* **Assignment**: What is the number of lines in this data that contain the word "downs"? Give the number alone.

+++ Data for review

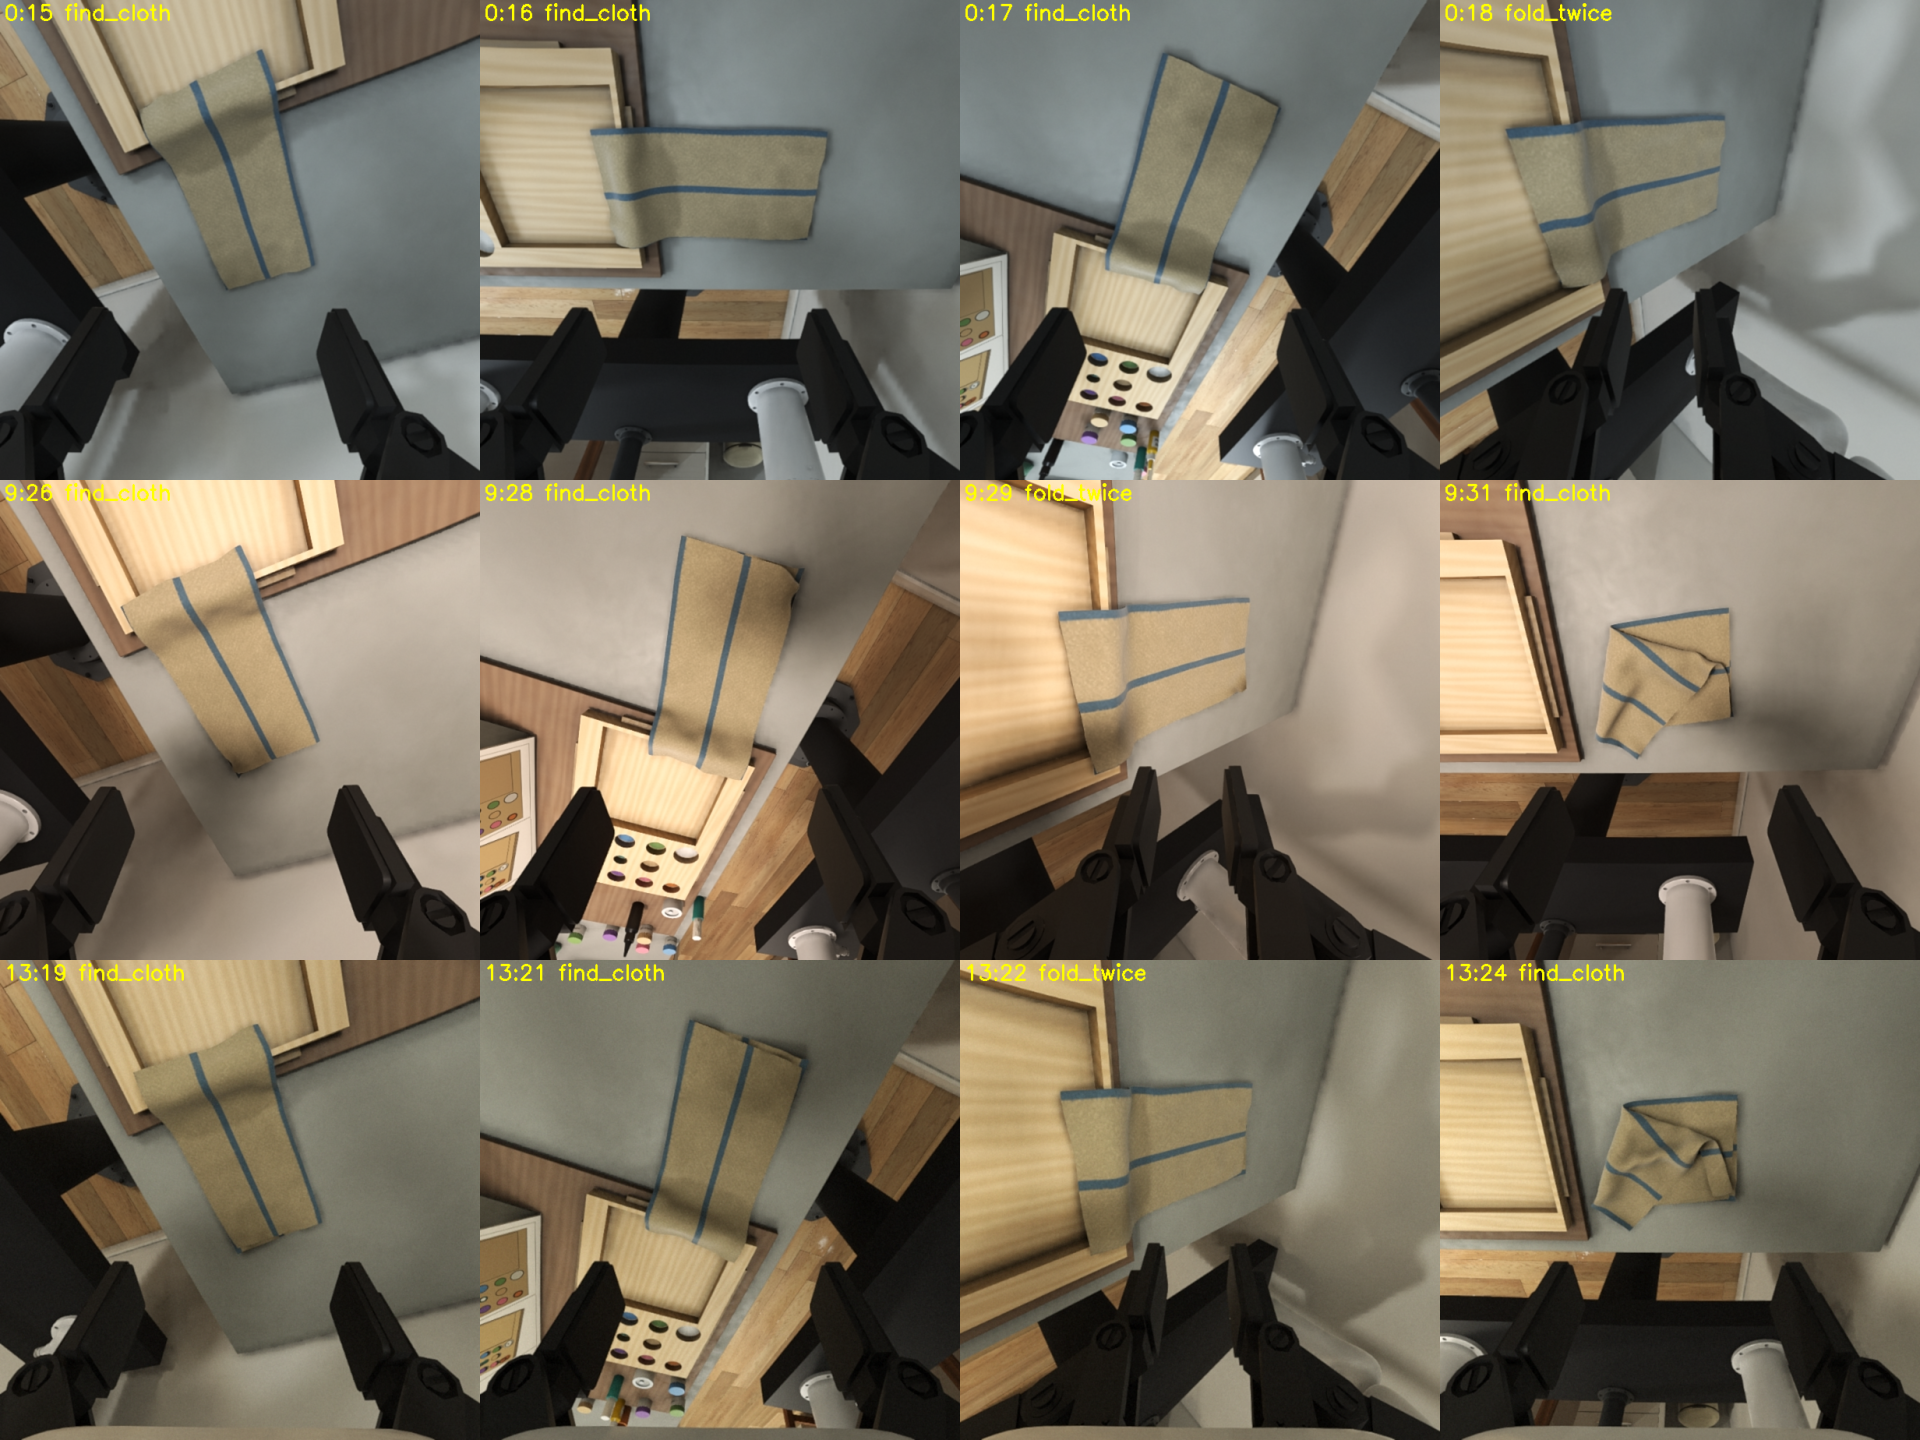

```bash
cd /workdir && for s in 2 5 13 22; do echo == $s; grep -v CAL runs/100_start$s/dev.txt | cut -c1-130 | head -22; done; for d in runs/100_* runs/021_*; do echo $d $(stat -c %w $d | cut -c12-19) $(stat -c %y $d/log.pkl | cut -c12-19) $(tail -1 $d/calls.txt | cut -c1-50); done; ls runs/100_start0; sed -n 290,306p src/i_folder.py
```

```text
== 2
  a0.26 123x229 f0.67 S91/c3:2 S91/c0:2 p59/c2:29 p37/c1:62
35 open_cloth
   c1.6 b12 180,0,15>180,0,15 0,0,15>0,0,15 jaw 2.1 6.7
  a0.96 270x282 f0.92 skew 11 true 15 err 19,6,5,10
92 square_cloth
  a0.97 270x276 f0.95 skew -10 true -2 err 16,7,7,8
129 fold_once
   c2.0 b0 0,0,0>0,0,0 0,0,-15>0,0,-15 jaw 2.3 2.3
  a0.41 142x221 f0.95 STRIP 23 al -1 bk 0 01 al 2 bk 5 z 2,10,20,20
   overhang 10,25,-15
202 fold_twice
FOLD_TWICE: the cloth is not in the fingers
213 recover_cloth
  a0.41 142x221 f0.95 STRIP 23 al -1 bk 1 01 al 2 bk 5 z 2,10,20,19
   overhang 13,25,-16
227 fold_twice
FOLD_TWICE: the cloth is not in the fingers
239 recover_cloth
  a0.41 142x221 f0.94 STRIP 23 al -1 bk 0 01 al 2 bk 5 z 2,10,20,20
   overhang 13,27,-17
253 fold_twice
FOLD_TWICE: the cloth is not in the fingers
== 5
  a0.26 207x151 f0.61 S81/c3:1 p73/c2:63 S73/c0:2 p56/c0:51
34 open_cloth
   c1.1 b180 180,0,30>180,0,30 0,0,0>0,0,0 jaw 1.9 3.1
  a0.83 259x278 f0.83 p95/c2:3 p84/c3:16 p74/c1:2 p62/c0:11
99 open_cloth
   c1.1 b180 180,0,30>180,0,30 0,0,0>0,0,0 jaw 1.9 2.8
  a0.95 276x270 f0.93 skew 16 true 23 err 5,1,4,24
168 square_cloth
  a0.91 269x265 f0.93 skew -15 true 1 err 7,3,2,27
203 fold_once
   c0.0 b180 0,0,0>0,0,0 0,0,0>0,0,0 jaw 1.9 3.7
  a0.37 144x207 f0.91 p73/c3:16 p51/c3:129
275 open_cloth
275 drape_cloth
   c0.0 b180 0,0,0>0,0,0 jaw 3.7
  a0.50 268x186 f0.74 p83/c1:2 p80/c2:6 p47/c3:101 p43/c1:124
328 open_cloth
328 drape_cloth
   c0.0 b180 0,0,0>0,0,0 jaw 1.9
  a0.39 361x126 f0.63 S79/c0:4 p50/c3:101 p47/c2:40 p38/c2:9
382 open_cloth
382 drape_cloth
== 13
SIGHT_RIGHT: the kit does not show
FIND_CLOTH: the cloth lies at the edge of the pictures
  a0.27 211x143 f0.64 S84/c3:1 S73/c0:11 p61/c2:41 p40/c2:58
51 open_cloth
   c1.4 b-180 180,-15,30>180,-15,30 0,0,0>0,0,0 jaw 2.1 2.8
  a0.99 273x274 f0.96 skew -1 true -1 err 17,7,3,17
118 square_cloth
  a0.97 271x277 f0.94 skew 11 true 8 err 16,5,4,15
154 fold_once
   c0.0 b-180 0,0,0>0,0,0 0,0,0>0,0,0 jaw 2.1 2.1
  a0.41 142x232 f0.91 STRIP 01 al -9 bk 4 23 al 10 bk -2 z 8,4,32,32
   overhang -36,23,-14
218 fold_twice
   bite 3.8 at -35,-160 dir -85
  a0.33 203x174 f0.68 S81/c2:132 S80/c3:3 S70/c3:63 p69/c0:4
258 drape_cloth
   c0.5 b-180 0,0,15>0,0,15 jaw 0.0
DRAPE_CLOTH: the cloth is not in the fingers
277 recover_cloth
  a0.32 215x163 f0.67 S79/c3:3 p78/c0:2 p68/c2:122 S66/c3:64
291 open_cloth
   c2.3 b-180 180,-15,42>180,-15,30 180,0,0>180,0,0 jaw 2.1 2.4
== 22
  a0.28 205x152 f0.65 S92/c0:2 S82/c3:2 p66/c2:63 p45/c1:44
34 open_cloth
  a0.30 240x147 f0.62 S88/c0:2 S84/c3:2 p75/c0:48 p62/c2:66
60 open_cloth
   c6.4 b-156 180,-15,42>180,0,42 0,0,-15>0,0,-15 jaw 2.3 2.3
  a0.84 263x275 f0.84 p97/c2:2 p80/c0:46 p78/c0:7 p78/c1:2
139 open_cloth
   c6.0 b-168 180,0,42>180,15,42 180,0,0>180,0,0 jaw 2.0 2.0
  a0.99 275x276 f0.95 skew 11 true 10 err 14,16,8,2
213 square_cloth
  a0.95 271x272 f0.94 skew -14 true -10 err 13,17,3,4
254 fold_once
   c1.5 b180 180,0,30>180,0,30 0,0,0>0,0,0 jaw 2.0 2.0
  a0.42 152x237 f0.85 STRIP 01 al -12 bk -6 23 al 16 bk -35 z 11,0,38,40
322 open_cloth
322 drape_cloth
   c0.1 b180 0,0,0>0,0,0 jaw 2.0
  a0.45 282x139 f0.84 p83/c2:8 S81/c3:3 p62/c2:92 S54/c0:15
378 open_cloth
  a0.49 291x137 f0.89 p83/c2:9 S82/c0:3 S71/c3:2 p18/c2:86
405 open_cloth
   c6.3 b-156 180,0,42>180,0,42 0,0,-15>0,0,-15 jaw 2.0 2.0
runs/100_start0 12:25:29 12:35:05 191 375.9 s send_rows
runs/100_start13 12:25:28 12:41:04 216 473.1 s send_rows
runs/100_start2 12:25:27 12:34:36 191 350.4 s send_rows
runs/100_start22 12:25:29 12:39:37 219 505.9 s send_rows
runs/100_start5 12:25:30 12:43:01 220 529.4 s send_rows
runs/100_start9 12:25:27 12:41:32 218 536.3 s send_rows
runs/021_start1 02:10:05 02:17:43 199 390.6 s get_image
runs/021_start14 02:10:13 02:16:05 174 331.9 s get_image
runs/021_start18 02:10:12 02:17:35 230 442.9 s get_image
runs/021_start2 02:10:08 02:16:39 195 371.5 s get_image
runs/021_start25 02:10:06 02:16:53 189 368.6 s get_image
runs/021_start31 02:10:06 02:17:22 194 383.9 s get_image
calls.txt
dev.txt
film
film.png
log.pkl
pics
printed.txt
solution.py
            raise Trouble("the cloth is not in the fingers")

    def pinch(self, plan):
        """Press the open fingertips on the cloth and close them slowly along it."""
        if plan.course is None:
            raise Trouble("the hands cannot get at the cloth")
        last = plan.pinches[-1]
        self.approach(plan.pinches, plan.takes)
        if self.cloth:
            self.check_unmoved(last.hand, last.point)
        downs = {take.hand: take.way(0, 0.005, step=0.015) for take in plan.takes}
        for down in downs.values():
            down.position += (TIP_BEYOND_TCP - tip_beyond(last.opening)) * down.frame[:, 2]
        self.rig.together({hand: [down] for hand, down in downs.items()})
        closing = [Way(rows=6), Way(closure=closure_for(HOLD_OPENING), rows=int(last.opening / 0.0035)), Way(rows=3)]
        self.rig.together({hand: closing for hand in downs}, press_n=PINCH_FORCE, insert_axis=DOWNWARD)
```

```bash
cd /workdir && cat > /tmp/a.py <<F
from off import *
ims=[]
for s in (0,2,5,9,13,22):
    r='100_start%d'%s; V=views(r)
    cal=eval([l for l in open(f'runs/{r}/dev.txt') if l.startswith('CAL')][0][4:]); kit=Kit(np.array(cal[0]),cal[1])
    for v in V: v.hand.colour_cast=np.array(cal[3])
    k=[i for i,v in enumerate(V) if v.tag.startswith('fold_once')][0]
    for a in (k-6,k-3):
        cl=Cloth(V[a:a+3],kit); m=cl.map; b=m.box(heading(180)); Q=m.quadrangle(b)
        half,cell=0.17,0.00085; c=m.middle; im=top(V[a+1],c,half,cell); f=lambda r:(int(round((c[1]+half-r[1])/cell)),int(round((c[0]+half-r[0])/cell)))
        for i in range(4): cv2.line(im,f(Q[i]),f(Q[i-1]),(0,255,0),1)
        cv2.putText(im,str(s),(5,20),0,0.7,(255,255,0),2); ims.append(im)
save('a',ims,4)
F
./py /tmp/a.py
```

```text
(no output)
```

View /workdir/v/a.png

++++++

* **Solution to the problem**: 4